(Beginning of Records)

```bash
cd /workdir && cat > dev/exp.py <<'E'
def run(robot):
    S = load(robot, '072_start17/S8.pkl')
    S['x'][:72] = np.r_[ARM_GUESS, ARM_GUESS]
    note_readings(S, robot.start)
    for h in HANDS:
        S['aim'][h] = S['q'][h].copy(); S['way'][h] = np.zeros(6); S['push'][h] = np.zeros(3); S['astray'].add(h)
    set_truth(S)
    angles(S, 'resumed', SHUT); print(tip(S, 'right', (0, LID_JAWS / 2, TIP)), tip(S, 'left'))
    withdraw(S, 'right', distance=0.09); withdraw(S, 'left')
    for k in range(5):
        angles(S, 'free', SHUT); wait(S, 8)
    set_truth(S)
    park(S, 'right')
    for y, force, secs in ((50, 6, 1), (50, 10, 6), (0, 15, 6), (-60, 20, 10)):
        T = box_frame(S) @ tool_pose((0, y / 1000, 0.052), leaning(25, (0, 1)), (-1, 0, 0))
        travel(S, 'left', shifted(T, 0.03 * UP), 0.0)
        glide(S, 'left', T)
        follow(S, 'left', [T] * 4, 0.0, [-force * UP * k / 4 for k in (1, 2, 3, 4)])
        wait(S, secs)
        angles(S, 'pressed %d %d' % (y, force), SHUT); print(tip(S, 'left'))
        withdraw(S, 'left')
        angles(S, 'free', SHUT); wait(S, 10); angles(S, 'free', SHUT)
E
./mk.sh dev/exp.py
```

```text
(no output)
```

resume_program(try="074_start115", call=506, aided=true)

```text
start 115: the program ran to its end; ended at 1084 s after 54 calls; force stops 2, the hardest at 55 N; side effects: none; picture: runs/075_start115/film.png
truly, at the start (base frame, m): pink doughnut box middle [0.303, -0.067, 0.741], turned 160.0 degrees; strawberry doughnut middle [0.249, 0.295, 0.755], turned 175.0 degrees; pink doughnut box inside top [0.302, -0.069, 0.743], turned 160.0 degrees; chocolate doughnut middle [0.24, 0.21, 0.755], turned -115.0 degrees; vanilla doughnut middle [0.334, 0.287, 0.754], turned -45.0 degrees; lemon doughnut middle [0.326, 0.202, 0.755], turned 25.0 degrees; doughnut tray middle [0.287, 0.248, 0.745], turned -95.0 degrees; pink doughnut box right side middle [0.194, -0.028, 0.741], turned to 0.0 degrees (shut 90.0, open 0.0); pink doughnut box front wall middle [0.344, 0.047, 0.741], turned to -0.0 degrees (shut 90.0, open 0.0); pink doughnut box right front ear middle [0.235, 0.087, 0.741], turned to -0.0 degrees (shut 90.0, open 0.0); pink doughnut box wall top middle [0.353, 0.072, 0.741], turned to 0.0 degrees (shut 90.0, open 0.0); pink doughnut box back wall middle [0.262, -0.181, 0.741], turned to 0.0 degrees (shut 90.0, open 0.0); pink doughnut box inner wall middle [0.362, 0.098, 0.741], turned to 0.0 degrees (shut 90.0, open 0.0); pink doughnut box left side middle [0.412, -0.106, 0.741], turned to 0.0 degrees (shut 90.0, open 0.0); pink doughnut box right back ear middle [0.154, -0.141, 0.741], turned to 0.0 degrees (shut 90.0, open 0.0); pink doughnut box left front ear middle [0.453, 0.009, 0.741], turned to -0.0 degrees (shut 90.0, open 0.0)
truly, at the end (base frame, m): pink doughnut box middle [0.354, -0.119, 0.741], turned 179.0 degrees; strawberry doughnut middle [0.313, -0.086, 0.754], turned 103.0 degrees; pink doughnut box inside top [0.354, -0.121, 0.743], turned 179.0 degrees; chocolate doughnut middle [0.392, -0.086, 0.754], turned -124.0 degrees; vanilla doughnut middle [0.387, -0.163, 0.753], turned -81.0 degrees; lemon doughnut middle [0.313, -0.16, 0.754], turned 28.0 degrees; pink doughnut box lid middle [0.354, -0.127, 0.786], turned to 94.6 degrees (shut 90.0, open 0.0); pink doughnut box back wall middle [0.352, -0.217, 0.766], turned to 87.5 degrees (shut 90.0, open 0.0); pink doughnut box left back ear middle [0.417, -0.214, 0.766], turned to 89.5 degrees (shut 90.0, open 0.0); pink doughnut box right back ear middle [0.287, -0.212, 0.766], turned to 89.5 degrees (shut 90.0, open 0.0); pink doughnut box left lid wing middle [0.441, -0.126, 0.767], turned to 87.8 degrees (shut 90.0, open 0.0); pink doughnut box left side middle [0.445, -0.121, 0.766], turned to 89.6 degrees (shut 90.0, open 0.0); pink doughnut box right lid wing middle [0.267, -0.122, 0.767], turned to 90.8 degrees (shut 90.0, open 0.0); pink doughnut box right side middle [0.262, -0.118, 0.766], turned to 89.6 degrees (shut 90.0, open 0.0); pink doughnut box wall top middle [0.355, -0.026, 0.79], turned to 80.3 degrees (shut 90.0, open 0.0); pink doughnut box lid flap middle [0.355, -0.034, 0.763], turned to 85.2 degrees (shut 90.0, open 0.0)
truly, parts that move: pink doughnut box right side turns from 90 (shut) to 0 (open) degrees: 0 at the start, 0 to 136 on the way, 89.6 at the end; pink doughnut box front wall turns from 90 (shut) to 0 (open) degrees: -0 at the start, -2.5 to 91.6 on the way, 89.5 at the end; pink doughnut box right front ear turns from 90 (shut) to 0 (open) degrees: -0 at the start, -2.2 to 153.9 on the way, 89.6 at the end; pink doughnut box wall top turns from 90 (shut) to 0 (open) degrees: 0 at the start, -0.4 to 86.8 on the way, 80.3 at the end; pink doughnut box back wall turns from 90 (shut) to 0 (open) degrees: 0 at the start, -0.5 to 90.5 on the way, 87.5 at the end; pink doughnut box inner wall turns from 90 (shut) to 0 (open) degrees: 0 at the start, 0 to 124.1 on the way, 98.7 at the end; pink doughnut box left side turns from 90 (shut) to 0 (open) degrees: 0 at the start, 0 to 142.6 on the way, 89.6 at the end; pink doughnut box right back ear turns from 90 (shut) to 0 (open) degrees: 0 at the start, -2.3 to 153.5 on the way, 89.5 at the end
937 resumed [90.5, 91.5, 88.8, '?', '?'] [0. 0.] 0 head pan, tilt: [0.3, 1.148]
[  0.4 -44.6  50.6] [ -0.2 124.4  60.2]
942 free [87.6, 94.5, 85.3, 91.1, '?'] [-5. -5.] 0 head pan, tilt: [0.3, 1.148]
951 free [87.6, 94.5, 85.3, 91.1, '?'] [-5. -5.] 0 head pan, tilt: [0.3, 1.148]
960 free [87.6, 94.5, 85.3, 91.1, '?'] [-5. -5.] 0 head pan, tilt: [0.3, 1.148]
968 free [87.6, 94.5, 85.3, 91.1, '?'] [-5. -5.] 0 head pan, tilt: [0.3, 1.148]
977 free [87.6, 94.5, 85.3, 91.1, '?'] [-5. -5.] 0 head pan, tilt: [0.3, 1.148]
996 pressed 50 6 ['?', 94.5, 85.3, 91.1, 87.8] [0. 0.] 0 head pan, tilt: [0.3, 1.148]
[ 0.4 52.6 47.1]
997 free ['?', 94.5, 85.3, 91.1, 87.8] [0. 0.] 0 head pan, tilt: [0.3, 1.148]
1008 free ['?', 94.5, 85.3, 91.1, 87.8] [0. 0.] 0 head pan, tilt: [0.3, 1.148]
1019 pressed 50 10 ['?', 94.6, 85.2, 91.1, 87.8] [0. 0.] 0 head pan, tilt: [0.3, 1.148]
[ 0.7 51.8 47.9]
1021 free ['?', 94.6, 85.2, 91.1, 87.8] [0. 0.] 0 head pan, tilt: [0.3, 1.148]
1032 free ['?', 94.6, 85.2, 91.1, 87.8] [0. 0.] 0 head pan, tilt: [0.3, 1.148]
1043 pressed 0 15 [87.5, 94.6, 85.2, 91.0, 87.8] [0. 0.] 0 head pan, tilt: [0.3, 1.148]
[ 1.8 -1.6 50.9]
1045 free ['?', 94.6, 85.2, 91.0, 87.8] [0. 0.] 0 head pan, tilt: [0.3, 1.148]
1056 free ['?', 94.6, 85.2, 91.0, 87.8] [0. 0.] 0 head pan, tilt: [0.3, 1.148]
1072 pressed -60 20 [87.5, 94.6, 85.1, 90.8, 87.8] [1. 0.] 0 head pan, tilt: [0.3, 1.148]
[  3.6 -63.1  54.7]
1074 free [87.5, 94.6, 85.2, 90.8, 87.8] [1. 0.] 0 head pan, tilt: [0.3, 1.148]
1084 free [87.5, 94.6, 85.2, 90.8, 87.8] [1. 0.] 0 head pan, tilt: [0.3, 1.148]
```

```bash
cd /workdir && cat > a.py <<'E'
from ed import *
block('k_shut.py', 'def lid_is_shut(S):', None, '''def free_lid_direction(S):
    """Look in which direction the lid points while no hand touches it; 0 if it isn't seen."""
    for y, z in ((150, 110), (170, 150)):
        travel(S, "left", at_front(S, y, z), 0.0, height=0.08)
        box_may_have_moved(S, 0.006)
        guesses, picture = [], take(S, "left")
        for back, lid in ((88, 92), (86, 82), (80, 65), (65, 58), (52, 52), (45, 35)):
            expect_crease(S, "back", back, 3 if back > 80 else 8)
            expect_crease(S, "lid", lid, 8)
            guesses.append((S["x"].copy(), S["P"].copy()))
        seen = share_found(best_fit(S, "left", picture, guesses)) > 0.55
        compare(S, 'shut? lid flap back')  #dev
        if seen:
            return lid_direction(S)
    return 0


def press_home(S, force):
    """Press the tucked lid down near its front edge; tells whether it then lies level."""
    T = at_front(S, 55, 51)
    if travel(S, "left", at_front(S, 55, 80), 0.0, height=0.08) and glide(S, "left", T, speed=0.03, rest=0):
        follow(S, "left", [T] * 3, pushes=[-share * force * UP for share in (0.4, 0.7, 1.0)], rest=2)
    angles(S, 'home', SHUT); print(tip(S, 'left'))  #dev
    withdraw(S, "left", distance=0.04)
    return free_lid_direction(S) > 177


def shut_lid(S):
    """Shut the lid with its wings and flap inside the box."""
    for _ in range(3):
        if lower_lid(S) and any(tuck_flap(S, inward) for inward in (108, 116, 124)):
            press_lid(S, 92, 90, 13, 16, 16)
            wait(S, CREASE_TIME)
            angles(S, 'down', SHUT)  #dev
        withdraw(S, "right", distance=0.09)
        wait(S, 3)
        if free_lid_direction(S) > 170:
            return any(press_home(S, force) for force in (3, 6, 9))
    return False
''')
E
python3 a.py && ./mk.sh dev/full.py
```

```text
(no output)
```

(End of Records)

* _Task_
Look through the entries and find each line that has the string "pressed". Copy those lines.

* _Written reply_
        angles(S, 'pressed %d %d' % (y, force), SHUT); print(tip(S, 'left'))
996 pressed 50 6 ['?', 94.5, 85.3, 91.1, 87.8] [0. 0.] 0 head pan, tilt: [0.3, 1.148]
1019 pressed 50 10 ['?', 94.6, 85.2, 91.1, 87.8] [0. 0.] 0 head pan, tilt: [0.3, 1.148]
1043 pressed 0 15 [87.5, 94.6, 85.2, 91.0, 87.8] [0. 0.] 0 head pan, tilt: [0.3, 1.148]
1072 pressed -60 20 [87.5, 94.6, 85.1, 90.8, 87.8] [1. 0.] 0 head pan, tilt: [0.3, 1.148]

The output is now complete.